I got miniconda3 and all the requirements set up in wsl2, but it's still not working. I notice attomicadd() is in there. My gpu can compute up to 8.6 which according to nvidia means I can't compute "atomic addition operating on float2 and float4 floating point vectors in global memory" no clue if this is related but here's a short description of the error I got in wsl2:

home/.../lora/alpaca_lora_4bit/src/alpaca_lora_4bit/quant_cuda/quant_cuda_kernel.cu(974): error: no instance of overloaded function "atomicAdd" matches the argument list argument types are: (__half *, c10::Half) detected during instantiation of "void VecQuant4MatMulKernelFaster(const half2 *, const int *, scalar_t *, const scalar_t *, const int *, const int *, int, int, int, int, int) [with scalar_t=c10::Half]" (895): here

  /home/.../lora/alpaca_lora_4bit/src/alpaca_lora_4bit/quant_cuda/quant_cuda_kernel.cu(1301): error: no instance of overloaded function "atomicAdd" matches the argument list
              argument types are: (__half *, c10::Half)
            detected during instantiation of "void VecQuant4MatMulV1KernelFaster(const half2 *, const int *, scalar_t *, const scalar_t *, const scalar_t *, int, int, int, int) [with scalar_t=c10::Half]"
  (1323): here

  /home/.../lora/alpaca_lora_4bit/src/alpaca_lora_4bit/quant_cuda/quant_cuda_kernel.cu(1566): error: no instance of overloaded function "atomicAdd" matches the argument list
              argument types are: (__half *, c10::Half)
            detected during instantiation of "void VecQuant4MatMulKernel_G(const half2 *, const int *, scalar_t *, const scalar_t *, const int *, const int *, int, int, int, int, int) [with scalar_t=c10::Half]"
  (1473): here

  3 errors detected in the compilation of "/home/.../lora/alpaca_lora_4bit`

it seems to be related to line 974 atomicAdd(&mul2[b * width + w], res);

This was a proposed fix

__device__ __forceinline__ void atomicAdd(__half* address, __half val) { unsigned int *address_as_ui = reinterpret_cast<unsigned int *>(reinterpret_cast<char *>(address) - (reinterpret_cast<size_t>(address) & 2)); unsigned int old = *address_as_ui; unsigned int assumed, new_val; do { assumed = old; new_val = (assumed & 0xffff0000) | (__half_as_ushort(val) + (assumed & 0xffff)); old = atomicCAS(address_as_ui, assumed, new_val); } while (assumed != old); }

I do have a second gpu in my system, but it's not gpu0. I can try taking that out and running it again as well. Any thoughts?
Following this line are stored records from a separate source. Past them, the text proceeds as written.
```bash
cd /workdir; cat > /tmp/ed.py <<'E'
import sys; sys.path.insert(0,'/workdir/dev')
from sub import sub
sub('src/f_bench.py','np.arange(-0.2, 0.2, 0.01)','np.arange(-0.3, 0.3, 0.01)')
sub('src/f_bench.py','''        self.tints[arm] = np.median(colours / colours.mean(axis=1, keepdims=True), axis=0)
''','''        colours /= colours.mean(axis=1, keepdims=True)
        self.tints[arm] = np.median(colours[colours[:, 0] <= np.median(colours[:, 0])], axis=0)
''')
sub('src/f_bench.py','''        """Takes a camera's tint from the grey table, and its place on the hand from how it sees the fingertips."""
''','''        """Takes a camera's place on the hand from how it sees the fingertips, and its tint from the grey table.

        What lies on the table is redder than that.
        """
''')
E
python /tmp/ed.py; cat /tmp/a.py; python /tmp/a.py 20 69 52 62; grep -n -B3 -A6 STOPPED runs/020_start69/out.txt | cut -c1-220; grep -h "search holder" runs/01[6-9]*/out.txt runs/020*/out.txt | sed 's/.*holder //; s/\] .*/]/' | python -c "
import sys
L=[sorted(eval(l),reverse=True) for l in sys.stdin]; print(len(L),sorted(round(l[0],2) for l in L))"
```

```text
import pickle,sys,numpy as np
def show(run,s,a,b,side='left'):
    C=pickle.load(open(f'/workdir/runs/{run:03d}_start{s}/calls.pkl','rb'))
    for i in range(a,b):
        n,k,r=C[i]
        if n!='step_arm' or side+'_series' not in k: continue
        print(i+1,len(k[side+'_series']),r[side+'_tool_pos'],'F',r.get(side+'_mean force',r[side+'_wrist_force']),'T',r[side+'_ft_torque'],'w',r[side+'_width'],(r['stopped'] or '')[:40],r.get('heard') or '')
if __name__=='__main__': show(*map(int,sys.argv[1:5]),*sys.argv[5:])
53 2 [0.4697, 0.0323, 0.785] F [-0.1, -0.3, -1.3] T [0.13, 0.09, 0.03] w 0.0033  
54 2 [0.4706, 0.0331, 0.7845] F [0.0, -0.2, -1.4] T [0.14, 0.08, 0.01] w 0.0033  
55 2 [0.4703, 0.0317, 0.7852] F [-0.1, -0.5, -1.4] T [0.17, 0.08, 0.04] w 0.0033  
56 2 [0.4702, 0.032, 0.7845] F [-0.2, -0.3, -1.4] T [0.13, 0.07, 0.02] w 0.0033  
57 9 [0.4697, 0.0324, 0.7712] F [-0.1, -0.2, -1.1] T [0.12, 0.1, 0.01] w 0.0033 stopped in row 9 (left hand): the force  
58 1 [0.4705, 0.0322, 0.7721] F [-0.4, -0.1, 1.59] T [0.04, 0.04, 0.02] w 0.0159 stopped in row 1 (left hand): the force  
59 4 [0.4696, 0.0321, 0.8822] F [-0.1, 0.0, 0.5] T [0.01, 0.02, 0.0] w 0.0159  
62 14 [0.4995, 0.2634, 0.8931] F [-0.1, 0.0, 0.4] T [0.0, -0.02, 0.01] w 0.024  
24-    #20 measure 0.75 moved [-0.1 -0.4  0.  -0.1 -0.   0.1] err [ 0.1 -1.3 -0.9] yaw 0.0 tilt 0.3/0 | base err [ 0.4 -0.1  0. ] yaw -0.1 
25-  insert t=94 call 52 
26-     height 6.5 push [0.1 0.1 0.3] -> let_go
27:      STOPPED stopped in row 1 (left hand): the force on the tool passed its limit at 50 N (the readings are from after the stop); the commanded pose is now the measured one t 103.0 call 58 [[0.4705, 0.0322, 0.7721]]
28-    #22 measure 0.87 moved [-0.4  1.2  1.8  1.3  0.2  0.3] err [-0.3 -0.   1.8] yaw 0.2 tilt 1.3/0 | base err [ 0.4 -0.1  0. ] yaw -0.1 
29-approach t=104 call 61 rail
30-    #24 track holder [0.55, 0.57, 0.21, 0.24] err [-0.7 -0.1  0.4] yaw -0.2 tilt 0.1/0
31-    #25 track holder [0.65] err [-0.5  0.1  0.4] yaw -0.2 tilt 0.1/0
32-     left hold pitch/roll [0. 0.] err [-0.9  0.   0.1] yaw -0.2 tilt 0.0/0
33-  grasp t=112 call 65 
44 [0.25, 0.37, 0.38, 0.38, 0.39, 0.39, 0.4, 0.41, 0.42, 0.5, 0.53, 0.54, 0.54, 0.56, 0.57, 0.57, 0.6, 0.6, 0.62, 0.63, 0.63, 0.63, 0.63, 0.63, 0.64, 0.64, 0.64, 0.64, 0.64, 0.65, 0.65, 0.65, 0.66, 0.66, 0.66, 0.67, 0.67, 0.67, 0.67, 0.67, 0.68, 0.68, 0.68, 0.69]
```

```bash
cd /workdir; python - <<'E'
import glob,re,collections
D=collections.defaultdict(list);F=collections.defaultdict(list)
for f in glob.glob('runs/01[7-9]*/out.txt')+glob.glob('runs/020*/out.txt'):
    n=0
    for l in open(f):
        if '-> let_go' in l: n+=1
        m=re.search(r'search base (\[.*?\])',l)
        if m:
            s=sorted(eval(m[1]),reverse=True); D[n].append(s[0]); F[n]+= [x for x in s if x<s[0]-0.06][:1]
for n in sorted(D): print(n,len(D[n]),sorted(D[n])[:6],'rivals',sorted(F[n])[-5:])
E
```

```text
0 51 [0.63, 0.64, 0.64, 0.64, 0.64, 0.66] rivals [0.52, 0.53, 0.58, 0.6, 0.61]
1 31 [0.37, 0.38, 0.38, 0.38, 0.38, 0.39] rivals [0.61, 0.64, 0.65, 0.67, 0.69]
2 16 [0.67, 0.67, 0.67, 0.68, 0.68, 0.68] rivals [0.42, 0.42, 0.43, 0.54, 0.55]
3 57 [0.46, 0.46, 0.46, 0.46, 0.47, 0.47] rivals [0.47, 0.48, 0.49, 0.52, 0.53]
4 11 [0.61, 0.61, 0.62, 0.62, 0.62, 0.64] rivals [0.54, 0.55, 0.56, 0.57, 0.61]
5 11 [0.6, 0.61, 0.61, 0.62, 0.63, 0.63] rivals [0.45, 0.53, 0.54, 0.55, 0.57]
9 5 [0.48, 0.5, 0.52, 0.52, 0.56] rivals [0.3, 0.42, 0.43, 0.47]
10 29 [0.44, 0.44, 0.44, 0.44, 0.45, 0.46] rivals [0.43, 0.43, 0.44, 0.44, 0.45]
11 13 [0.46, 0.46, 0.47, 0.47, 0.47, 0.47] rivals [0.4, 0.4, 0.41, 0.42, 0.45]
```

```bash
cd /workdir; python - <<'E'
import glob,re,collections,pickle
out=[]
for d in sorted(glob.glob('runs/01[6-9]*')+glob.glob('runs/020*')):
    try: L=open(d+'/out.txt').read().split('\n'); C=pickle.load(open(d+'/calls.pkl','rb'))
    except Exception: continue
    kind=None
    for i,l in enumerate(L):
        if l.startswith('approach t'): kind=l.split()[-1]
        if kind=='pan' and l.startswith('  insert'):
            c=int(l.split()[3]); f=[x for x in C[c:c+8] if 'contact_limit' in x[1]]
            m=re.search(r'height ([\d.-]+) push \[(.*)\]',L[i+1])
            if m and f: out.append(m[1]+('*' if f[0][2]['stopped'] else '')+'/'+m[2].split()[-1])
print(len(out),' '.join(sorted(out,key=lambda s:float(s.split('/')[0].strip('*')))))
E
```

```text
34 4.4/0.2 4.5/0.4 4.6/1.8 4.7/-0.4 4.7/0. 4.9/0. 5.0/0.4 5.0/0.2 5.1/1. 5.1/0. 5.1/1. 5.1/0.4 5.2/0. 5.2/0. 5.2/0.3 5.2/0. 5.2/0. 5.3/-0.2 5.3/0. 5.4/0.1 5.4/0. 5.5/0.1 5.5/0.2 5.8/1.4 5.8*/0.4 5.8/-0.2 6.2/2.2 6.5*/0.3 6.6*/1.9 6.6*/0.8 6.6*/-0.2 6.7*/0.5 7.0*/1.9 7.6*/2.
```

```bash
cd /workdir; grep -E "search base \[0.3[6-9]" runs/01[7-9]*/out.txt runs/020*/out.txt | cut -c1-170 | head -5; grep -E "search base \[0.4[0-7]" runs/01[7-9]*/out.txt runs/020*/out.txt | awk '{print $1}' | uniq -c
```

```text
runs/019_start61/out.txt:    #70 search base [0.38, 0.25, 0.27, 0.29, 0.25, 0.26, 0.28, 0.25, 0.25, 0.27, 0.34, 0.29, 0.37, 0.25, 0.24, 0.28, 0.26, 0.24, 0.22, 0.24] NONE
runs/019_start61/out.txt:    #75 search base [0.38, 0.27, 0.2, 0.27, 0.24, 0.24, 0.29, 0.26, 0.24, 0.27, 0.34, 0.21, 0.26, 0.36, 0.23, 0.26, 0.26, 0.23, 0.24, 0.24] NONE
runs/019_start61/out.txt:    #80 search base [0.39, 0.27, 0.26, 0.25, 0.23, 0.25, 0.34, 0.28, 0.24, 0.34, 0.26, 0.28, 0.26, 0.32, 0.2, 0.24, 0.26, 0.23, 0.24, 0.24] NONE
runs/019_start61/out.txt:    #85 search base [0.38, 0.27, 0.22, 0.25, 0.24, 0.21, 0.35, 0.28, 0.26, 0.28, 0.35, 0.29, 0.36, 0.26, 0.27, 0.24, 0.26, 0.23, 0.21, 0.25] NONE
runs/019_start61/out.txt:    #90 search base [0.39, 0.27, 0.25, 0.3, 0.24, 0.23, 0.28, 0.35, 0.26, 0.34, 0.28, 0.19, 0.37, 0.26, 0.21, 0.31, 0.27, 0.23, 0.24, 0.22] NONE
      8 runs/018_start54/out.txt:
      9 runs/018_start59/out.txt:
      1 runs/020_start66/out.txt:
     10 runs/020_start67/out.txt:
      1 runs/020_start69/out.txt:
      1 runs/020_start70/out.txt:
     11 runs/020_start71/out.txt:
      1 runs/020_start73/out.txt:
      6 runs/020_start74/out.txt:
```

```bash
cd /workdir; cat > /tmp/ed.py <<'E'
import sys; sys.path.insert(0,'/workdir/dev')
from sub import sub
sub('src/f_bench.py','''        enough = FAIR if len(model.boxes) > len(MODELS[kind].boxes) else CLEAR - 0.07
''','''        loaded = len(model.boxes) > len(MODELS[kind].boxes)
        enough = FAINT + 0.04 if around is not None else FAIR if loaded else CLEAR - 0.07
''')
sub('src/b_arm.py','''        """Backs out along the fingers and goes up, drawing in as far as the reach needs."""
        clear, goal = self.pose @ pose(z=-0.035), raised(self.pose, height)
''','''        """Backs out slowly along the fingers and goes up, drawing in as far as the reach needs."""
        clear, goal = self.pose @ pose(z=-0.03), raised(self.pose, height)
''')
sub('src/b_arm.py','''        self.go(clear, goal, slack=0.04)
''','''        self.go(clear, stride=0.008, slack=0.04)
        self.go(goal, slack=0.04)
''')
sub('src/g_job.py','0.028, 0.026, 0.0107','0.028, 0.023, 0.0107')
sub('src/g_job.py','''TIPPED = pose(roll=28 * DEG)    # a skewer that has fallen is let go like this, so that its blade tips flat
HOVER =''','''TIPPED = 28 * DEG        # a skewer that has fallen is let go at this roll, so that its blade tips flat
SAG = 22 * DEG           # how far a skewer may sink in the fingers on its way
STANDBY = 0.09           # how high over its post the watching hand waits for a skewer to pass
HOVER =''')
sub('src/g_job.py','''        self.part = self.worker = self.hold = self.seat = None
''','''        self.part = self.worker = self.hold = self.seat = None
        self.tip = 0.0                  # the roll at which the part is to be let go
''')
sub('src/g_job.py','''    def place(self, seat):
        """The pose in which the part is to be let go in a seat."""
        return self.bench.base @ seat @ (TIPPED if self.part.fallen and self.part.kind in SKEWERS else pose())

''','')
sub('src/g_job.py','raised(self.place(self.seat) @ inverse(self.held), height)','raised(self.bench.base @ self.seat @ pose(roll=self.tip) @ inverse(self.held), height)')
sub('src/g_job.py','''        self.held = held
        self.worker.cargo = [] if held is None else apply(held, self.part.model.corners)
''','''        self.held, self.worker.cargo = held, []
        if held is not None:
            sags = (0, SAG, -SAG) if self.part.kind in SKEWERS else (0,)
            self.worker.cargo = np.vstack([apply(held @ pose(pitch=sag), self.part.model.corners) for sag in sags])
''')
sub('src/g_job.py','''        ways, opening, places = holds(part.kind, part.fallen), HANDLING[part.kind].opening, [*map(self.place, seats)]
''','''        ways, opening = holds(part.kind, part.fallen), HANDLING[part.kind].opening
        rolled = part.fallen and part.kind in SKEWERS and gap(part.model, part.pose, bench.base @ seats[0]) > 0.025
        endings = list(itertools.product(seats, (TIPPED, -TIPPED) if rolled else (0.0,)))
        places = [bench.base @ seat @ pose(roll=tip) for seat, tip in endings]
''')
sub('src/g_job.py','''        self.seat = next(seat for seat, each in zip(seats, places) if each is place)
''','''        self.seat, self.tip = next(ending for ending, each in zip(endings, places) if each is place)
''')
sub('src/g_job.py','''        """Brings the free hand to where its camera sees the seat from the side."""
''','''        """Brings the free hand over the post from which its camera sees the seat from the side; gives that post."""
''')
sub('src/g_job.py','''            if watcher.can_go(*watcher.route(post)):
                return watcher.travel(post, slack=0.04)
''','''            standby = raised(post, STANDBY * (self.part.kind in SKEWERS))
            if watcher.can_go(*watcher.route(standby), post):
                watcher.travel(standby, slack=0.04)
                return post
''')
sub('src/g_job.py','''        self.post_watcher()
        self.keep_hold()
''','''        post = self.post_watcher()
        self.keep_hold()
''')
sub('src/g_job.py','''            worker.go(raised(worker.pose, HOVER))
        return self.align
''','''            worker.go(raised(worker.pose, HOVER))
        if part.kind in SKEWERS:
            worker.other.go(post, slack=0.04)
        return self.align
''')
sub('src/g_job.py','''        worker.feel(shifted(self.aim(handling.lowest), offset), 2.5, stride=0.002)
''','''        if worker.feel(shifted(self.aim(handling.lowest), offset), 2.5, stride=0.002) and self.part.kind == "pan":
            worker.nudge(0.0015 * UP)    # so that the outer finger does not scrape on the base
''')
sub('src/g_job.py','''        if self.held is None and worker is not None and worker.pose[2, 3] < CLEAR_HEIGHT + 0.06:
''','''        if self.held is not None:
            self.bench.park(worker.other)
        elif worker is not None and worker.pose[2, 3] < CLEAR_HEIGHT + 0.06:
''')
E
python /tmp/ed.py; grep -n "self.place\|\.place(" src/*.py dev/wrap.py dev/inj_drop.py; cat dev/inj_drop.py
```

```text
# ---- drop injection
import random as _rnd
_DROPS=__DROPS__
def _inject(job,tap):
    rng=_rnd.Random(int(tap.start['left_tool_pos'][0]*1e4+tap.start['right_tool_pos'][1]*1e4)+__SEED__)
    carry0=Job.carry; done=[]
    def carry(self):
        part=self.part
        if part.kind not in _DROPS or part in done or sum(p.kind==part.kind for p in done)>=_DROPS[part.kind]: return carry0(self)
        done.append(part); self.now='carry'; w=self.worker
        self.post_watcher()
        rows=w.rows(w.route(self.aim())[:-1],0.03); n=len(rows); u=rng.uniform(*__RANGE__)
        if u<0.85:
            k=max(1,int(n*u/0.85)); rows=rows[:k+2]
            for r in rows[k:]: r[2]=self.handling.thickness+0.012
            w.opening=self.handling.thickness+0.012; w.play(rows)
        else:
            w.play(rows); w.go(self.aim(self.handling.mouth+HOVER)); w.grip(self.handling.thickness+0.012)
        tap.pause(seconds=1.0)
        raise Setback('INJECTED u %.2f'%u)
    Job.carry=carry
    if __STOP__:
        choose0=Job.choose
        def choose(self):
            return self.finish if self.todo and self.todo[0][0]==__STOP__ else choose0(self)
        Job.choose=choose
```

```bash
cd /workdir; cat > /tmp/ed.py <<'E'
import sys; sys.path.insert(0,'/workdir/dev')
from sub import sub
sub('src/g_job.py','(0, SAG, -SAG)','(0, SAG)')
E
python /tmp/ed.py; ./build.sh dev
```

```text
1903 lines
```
johnsmith0031 commented 1 year ago

It's the compatibility issue with old video card and driver. You can remove VecQuant4MatMulKernel_G function in quant_cuda.cpp and quant_cuda_kernel.cu and then try again. This function is only used for inference.

VegaStarlake commented 1 year ago

After removing the old Pascal card wheels successfully build/installed on both wsl2 and win10! Thank you very much for your help. I haven't tested the changes you suggested with the old gpu in the system, would that be helpful to confirm your suggested changes?

I only had the old card in the system for extra vram but idek if it was helping with any of the applications.

johnsmith0031 commented 1 year ago

I think if you don't need additional vram, it's actually enough for now.